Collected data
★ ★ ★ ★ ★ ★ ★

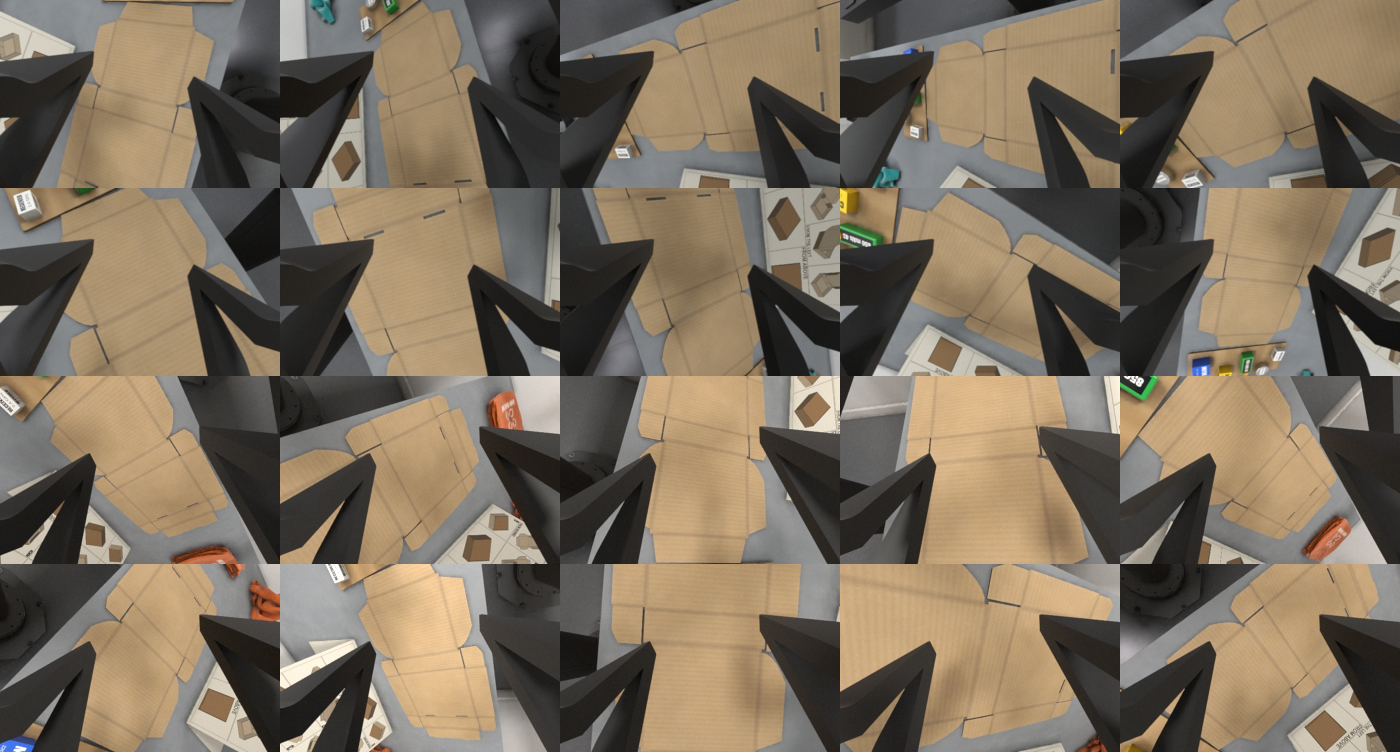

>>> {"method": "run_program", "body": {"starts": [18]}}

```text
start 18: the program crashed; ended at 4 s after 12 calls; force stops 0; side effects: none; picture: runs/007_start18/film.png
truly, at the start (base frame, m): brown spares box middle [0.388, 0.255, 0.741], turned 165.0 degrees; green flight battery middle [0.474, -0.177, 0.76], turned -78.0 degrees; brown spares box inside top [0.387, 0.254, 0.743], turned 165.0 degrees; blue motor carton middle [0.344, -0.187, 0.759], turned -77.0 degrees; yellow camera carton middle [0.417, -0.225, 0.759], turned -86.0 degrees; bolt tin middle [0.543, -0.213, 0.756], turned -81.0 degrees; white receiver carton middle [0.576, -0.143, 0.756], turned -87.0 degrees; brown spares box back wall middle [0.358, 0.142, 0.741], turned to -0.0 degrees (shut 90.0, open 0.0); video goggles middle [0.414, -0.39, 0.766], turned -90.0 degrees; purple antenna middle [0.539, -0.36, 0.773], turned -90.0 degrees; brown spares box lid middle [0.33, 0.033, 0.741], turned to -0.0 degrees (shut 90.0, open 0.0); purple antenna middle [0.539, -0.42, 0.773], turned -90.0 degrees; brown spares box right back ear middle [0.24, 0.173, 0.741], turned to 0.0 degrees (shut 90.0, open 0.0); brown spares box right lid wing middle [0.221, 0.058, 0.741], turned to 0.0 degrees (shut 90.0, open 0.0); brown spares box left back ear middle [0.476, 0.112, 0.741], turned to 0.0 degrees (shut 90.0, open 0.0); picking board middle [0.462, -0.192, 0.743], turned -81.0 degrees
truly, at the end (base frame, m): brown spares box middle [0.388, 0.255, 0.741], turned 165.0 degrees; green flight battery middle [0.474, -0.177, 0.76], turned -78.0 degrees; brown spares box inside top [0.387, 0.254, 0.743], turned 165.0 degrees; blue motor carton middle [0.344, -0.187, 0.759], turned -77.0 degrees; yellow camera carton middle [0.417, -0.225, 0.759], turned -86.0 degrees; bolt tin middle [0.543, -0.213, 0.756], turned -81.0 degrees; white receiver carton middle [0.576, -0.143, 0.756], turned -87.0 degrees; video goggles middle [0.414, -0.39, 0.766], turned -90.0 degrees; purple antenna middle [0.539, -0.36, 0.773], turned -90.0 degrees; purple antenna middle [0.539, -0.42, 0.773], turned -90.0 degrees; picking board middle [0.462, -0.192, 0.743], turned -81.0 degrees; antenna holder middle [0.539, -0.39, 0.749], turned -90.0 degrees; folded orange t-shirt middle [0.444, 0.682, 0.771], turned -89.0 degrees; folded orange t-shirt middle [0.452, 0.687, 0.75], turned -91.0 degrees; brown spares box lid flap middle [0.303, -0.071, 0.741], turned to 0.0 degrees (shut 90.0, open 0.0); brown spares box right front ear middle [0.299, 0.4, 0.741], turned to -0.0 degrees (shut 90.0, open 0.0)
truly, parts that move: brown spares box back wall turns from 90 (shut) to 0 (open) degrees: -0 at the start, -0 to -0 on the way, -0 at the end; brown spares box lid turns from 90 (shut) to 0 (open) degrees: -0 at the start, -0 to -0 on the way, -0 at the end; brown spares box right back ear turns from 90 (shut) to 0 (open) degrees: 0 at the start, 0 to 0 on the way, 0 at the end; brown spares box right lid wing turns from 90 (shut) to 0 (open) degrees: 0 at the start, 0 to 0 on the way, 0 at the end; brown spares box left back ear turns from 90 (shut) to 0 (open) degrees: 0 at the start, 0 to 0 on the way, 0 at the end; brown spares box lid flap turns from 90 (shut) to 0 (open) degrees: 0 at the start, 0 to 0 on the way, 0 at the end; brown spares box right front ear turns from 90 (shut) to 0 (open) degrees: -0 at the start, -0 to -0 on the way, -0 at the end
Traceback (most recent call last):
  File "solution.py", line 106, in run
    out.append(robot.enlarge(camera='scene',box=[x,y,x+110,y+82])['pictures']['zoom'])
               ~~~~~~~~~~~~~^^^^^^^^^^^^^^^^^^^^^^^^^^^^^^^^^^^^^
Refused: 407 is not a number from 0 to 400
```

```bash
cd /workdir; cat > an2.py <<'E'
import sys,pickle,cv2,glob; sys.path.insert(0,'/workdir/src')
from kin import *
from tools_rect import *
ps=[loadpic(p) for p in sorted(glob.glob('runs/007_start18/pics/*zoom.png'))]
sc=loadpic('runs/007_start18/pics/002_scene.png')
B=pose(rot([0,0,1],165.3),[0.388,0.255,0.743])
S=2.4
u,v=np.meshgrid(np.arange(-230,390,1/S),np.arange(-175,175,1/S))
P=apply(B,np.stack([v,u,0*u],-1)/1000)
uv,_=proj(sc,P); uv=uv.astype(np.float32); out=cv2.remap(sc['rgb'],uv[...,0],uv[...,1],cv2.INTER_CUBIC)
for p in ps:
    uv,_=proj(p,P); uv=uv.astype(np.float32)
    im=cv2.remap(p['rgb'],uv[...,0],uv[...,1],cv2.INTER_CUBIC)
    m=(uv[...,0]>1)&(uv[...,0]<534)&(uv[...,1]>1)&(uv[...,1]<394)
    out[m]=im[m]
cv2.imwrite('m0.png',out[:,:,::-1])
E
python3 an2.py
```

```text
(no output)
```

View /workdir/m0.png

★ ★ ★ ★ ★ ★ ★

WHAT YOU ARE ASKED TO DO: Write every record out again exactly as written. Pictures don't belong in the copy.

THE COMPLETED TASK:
>>> {"method": "run_program", "body": {"starts": [18]}}

```text
start 18: the program crashed; ended at 4 s after 12 calls; force stops 0; side effects: none; picture: runs/007_start18/film.png
truly, at the start (base frame, m): brown spares box middle [0.388, 0.255, 0.741], turned 165.0 degrees; green flight battery middle [0.474, -0.177, 0.76], turned -78.0 degrees; brown spares box inside top [0.387, 0.254, 0.743], turned 165.0 degrees; blue motor carton middle [0.344, -0.187, 0.759], turned -77.0 degrees; yellow camera carton middle [0.417, -0.225, 0.759], turned -86.0 degrees; bolt tin middle [0.543, -0.213, 0.756], turned -81.0 degrees; white receiver carton middle [0.576, -0.143, 0.756], turned -87.0 degrees; brown spares box back wall middle [0.358, 0.142, 0.741], turned to -0.0 degrees (shut 90.0, open 0.0); video goggles middle [0.414, -0.39, 0.766], turned -90.0 degrees; purple antenna middle [0.539, -0.36, 0.773], turned -90.0 degrees; brown spares box lid middle [0.33, 0.033, 0.741], turned to -0.0 degrees (shut 90.0, open 0.0); purple antenna middle [0.539, -0.42, 0.773], turned -90.0 degrees; brown spares box right back ear middle [0.24, 0.173, 0.741], turned to 0.0 degrees (shut 90.0, open 0.0); brown spares box right lid wing middle [0.221, 0.058, 0.741], turned to 0.0 degrees (shut 90.0, open 0.0); brown spares box left back ear middle [0.476, 0.112, 0.741], turned to 0.0 degrees (shut 90.0, open 0.0); picking board middle [0.462, -0.192, 0.743], turned -81.0 degrees
truly, at the end (base frame, m): brown spares box middle [0.388, 0.255, 0.741], turned 165.0 degrees; green flight battery middle [0.474, -0.177, 0.76], turned -78.0 degrees; brown spares box inside top [0.387, 0.254, 0.743], turned 165.0 degrees; blue motor carton middle [0.344, -0.187, 0.759], turned -77.0 degrees; yellow camera carton middle [0.417, -0.225, 0.759], turned -86.0 degrees; bolt tin middle [0.543, -0.213, 0.756], turned -81.0 degrees; white receiver carton middle [0.576, -0.143, 0.756], turned -87.0 degrees; video goggles middle [0.414, -0.39, 0.766], turned -90.0 degrees; purple antenna middle [0.539, -0.36, 0.773], turned -90.0 degrees; purple antenna middle [0.539, -0.42, 0.773], turned -90.0 degrees; picking board middle [0.462, -0.192, 0.743], turned -81.0 degrees; antenna holder middle [0.539, -0.39, 0.749], turned -90.0 degrees; folded orange t-shirt middle [0.444, 0.682, 0.771], turned -89.0 degrees; folded orange t-shirt middle [0.452, 0.687, 0.75], turned -91.0 degrees; brown spares box lid flap middle [0.303, -0.071, 0.741], turned to 0.0 degrees (shut 90.0, open 0.0); brown spares box right front ear middle [0.299, 0.4, 0.741], turned to -0.0 degrees (shut 90.0, open 0.0)
truly, parts that move: brown spares box back wall turns from 90 (shut) to 0 (open) degrees: -0 at the start, -0 to -0 on the way, -0 at the end; brown spares box lid turns from 90 (shut) to 0 (open) degrees: -0 at the start, -0 to -0 on the way, -0 at the end; brown spares box right back ear turns from 90 (shut) to 0 (open) degrees: 0 at the start, 0 to 0 on the way, 0 at the end; brown spares box right lid wing turns from 90 (shut) to 0 (open) degrees: 0 at the start, 0 to 0 on the way, 0 at the end; brown spares box left back ear turns from 90 (shut) to 0 (open) degrees: 0 at the start, 0 to 0 on the way, 0 at the end; brown spares box lid flap turns from 90 (shut) to 0 (open) degrees: 0 at the start, 0 to 0 on the way, 0 at the end; brown spares box right front ear turns from 90 (shut) to 0 (open) degrees: -0 at the start, -0 to -0 on the way, -0 at the end
Traceback (most recent call last):
  File "solution.py", line 106, in run
    out.append(robot.enlarge(camera='scene',box=[x,y,x+110,y+82])['pictures']['zoom'])
               ~~~~~~~~~~~~~^^^^^^^^^^^^^^^^^^^^^^^^^^^^^^^^^^^^^
Refused: 407 is not a number from 0 to 400
```

```bash
cd /workdir; cat > an2.py <<'E'
import sys,pickle,cv2,glob; sys.path.insert(0,'/workdir/src')
from kin import *
from tools_rect import *
ps=[loadpic(p) for p in sorted(glob.glob('runs/007_start18/pics/*zoom.png'))]
sc=loadpic('runs/007_start18/pics/002_scene.png')
B=pose(rot([0,0,1],165.3),[0.388,0.255,0.743])
S=2.4
u,v=np.meshgrid(np.arange(-230,390,1/S),np.arange(-175,175,1/S))
P=apply(B,np.stack([v,u,0*u],-1)/1000)
uv,_=proj(sc,P); uv=uv.astype(np.float32); out=cv2.remap(sc['rgb'],uv[...,0],uv[...,1],cv2.INTER_CUBIC)
for p in ps:
    uv,_=proj(p,P); uv=uv.astype(np.float32)
    im=cv2.remap(p['rgb'],uv[...,0],uv[...,1],cv2.INTER_CUBIC)
    m=(uv[...,0]>1)&(uv[...,0]<534)&(uv[...,1]>1)&(uv[...,1]<394)
    out[m]=im[m]
cv2.imwrite('m0.png',out[:,:,::-1])
E
python3 an2.py
```

```text
(no output)
```

View /workdir/m0.png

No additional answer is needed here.